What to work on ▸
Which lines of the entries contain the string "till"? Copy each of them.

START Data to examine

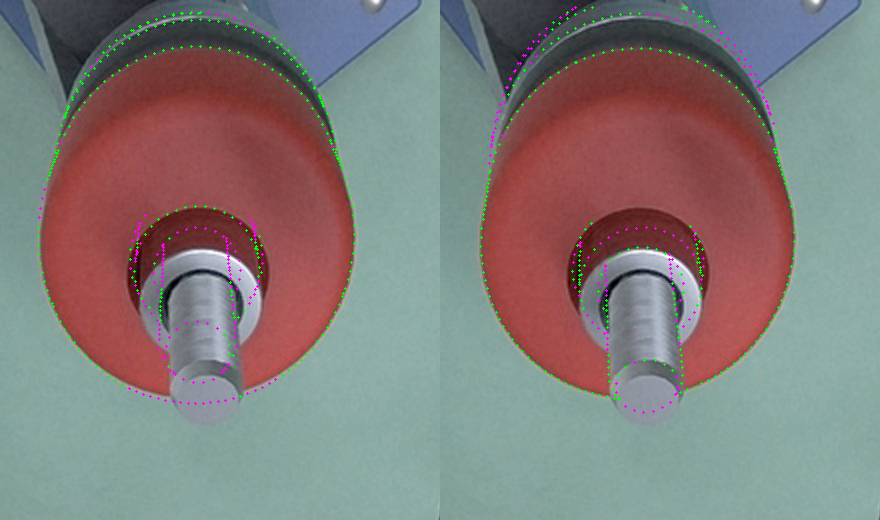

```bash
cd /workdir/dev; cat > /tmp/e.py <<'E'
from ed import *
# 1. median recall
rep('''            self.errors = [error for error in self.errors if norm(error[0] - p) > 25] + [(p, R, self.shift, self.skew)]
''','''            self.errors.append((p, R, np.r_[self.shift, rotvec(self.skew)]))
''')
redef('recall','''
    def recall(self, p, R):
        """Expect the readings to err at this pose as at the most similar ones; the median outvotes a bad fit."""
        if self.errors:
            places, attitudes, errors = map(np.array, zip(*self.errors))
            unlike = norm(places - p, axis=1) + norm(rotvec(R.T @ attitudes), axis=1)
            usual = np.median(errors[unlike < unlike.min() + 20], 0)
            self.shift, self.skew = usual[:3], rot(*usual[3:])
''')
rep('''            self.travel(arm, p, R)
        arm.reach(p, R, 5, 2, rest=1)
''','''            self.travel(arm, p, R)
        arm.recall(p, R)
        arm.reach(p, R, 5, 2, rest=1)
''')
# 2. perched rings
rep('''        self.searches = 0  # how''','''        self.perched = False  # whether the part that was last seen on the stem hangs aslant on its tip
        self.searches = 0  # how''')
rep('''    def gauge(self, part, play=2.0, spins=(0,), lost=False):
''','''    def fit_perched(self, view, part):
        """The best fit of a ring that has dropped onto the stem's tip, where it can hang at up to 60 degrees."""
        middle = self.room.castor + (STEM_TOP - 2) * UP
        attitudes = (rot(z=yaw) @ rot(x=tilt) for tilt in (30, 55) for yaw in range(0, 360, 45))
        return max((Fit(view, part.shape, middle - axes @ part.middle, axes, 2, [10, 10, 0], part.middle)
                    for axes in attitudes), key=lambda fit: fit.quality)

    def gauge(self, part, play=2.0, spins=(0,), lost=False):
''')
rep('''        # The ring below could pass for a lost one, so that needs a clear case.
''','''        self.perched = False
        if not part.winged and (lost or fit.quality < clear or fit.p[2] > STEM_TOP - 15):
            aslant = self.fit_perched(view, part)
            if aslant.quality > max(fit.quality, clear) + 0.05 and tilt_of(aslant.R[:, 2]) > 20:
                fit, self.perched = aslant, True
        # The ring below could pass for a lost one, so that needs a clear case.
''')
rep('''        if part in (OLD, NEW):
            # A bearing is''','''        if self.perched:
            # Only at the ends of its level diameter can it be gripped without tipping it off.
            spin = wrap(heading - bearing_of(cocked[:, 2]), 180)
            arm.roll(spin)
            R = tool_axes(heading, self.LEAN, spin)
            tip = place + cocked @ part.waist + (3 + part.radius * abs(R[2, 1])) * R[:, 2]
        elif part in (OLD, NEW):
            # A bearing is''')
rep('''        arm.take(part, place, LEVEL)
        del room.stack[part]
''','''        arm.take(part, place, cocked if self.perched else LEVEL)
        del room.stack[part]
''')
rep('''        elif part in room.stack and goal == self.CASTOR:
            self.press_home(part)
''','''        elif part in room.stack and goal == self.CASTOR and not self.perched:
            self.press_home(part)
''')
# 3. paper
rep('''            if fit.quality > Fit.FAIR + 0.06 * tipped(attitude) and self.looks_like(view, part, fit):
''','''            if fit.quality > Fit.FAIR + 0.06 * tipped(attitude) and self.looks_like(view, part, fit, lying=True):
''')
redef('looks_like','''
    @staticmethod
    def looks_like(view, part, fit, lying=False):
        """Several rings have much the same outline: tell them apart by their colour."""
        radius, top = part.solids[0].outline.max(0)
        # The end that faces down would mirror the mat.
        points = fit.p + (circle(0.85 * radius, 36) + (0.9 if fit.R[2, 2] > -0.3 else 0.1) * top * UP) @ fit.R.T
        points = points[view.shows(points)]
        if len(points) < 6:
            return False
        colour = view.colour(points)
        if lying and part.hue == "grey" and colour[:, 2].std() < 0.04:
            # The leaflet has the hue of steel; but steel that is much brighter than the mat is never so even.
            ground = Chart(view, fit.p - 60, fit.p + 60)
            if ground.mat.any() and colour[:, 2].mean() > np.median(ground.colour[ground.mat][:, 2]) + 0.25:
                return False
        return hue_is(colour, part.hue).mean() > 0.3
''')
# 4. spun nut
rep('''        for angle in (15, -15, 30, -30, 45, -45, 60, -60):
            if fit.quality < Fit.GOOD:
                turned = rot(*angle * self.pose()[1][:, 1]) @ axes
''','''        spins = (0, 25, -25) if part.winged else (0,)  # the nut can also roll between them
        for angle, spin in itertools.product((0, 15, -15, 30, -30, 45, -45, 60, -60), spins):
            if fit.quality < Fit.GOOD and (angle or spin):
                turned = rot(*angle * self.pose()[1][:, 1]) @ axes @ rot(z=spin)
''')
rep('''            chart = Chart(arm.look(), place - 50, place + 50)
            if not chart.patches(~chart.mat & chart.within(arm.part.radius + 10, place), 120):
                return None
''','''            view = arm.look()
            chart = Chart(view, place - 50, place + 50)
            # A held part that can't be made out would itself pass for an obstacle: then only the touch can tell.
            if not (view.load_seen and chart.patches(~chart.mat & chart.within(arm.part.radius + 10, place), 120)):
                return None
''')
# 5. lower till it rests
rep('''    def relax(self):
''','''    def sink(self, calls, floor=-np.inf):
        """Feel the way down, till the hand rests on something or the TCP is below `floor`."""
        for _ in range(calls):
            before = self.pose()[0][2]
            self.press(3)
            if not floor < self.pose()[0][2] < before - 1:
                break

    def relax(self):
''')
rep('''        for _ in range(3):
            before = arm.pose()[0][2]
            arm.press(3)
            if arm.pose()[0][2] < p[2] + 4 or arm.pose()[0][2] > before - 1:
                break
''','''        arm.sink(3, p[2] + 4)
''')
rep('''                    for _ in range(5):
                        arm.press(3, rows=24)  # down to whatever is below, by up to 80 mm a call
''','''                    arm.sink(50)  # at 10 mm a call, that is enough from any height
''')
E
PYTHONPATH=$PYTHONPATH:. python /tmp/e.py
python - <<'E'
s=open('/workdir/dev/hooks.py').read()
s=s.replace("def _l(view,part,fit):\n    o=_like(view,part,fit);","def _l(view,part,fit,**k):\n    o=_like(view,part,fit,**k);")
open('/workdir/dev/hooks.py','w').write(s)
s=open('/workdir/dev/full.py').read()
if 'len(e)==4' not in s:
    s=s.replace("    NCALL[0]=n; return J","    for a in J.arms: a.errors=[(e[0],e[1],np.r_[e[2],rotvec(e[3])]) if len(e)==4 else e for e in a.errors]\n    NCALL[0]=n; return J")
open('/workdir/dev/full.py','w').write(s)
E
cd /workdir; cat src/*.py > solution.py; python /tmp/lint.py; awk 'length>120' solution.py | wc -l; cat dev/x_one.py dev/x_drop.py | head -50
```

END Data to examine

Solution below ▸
# 5. lower till it rests
        """Feel the way down, till the hand rests on something or the TCP is below `floor`."""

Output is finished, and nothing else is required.